Я был огорчён тогда мизерностью награды. Однако к Пасхе 1910 года я, вне очереди и «за отличие», получил чин подполковника. Штаб-офицерский чин в то довоенное время значил очень много, а я его получил тогда, когда мне было тридцать четыре года. Этим производством я «обскакивал» длинный ряд ротмистров, старше меня не только по годам, но и по ряду лет пребывания в чине ротмистра. Такие поседелые ротмистры, как, например, Бржезицкий, о котором я упоминал ранее, хотя и поздравляли меня, плохо скрывали своё раздражение. Это раздражение и затаённое недоброжелательство ко мне повели за собой скрытую, но ловко ведённую кампанию некоторых офицеров нашего управления, направленную к тому, чтобы разрушить установившиеся добрые отношения между полковником Семигановским и мной. Достичь этого, при всей ненормальности установленных свыше служебных взаимоотношений между нами, было нетрудно. Было много обидного для полковника Семигановского в этих взаимоотношениях, и как я ни старался постоянно подчёркивать моё подчинённое положение, но во всех мелочах нашего служебного распорядка постоянно выявлялось, что хозяин розыска — я. Затаённое недовольство Семигановского положением вылилось однажды совершенно неожиданно по совершенно мелкому поводу и повлекло за собой охлаждение в наших взаимоотношениях, лишив их простоты и непринуждённости.
В 1910 году летом началось известное и безобразное дело с монахом Илиодором, засевшим в бест в Царицыне[147]
. Я лично никакого участия не принимал в ликвидации этого нелепого дела. Им занимались Семигановский и прежде всего губернатор граф Татищев. Последний, как известно, на этом «случае» пострадал и ушёл из Саратова. На пост губернатора был назначен П.П Стремоухов.Осенью того же года через Саратов, по дороге в Сибирь, проезжал министр внутренних дел П.А. Столыпин в сопровождении А.В. Кривошеина. Как бывшему саратовскому губернатору, Столыпину, вероятно, захотелось встретиться с теми представителями местной администрации, земства и общественности, которых он здесь лично знал, и поэтому он сделал краткую остановку.
К назначенному часу в прекрасный осенний день на большом открытом месте, недалеко от одной из пристаней, собралось очень много представляющихся. Наше управление явилось в полном составе и в парадной форме. Когда Столыпин обходил наши ряды и моя фамилия была названа ему, он остановился и громко сказал: «Я знаю вас хорошо по вашим докладам, которые я постоянно читаю. Спасибо!» Я поклонился в ответ на эти значительные для моего служебного честолюбия слова, противоположные словам генерала Таубе. Никогда ещё за всю мою службу в Корпусе жандармов я не чувствовал себя столь вознаграждённым за все мои труды! Слова Столыпина, сказанные громко, в присутствии моих сослуживцев и других лиц местной администрации, конечно, очень подняли меня в их глазах и упрочили моё служебное положение. Эту лестную столыпинскую оценку моей служебной деятельности я затем всегда причислял к лучшим своим достижениям.

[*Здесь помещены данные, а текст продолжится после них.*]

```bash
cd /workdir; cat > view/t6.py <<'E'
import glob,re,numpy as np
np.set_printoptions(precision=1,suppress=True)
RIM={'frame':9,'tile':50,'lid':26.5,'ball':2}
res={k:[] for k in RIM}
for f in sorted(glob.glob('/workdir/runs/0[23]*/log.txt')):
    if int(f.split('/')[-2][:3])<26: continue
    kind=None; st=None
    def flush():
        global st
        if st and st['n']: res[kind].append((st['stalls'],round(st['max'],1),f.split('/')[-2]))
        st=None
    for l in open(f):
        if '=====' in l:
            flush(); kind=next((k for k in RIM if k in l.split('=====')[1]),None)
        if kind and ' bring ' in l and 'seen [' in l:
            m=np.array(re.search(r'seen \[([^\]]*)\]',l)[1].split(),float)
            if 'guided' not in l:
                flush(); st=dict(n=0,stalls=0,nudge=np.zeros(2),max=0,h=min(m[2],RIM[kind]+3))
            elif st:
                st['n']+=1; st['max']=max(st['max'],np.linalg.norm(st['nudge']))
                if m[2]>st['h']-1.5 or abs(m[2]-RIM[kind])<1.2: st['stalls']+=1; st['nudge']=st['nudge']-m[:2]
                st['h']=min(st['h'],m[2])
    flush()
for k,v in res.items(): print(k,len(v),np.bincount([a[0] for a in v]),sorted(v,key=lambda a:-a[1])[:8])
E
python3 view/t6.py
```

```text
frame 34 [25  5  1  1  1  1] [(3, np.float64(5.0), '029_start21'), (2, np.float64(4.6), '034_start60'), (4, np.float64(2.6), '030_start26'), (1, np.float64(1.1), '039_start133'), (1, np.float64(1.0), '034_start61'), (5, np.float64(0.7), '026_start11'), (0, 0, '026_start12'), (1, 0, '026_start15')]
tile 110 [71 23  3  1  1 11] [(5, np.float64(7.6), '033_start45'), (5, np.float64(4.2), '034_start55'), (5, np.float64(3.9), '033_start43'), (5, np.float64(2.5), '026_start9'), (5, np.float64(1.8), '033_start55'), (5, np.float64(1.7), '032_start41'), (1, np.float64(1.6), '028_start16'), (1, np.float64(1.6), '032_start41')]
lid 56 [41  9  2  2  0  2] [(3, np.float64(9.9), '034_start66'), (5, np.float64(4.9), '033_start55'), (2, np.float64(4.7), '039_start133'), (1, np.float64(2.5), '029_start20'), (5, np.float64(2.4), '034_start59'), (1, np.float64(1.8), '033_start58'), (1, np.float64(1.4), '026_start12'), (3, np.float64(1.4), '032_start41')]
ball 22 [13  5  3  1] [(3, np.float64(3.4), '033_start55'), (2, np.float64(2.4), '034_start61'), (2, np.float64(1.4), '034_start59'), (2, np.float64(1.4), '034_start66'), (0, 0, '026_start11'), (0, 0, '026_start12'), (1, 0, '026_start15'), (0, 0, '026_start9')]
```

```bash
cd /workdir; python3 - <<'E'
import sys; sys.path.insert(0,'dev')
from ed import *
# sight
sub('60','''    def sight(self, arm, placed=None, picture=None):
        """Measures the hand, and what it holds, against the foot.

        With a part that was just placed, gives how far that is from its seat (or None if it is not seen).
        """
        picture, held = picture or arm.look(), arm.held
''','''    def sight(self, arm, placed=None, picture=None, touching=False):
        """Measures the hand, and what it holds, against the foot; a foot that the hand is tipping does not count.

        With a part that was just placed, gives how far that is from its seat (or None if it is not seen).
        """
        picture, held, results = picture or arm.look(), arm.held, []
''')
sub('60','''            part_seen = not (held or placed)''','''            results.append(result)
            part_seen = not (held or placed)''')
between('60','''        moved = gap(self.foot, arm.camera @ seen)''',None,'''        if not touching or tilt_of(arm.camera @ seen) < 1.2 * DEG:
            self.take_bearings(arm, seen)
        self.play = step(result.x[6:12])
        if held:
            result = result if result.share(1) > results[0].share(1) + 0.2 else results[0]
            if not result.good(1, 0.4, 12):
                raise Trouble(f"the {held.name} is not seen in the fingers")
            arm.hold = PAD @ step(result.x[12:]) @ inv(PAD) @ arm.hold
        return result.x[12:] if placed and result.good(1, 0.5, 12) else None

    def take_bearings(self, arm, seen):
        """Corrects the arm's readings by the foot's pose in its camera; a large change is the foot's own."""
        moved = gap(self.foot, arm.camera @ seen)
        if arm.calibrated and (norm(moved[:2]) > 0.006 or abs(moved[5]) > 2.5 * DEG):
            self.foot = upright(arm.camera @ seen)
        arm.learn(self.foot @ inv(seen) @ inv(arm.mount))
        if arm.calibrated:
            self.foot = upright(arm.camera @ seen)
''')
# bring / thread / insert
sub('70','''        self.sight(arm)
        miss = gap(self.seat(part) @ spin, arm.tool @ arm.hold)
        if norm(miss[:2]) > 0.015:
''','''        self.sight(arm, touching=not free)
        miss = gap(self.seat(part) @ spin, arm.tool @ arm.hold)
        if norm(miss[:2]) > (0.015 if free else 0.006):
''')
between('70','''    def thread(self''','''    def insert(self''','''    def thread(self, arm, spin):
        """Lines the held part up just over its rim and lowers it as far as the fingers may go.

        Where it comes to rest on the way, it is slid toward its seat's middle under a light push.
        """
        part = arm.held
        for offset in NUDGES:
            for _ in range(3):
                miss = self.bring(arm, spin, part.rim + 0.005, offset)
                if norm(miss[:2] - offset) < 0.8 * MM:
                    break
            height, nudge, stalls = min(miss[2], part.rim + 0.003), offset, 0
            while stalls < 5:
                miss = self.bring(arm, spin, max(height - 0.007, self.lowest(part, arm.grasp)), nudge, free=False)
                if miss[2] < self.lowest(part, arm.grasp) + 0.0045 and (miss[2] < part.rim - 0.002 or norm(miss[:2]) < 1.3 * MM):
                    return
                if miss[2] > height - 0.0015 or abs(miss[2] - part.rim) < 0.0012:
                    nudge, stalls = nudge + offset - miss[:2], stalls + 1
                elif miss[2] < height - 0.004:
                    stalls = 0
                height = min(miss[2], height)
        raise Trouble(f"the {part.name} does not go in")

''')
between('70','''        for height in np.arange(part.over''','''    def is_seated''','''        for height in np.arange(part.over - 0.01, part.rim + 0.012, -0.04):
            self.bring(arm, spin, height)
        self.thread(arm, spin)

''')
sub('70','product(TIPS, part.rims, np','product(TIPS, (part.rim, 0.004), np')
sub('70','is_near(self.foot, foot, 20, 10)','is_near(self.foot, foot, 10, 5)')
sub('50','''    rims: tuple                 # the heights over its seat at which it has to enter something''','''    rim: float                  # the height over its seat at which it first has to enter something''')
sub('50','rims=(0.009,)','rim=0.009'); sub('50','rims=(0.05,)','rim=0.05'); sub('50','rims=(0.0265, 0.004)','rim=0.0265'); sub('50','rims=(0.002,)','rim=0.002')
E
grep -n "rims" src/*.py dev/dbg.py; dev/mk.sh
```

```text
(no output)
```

Ровно через год этого человека не стало. Да будет мне позволено несколько остановиться на этом трагическом для России событии, хотя я и не был его непосредственным свидетелем.
Первое известие о покушении на жизнь П.А. Столыпина и ранении его в Киевском театре я получил по телефону от одного из служащих нашего районного охранного отделения в то время, когда я находился на своей квартире. Я был потрясён. Основываясь на своём понимании тогдашнего революционного подполья в России, я не мог ожидать организованного террористического акта. Подпольные организации того времени, особенно эсеровские, от коих, собственно, тогда и могли только исходить террористические попытки, были, с одной стороны, разгромлены силами власти, а с другой, морально разрушены историей с Азефом и продолжающимися пересудами о провокации.
И тогда и теперь, когда вскрылось столь многое, что прежде было тайным, и когда появилось так много мемуаров и воспоминаний всякого рода, я остался при одном убеждении: убийство Столыпина исходило из сложных ощущений «раздавленной» души отдельного лица, в данном случае Богрова. Всё дело, весьма запутанное и осложнённое второстепенными обстоятельствами, и выяснение мотивов, толкнувших Богрова на роковой шаг, собственно говоря, требуют писательского таланта Достоевского. Только тогда они будут достаточно убедительны для читателя.
В Киеве в это время руководил политическим розыском некий, в то время жандармский подполковник, недоброй памяти Н.Н. Кулябко.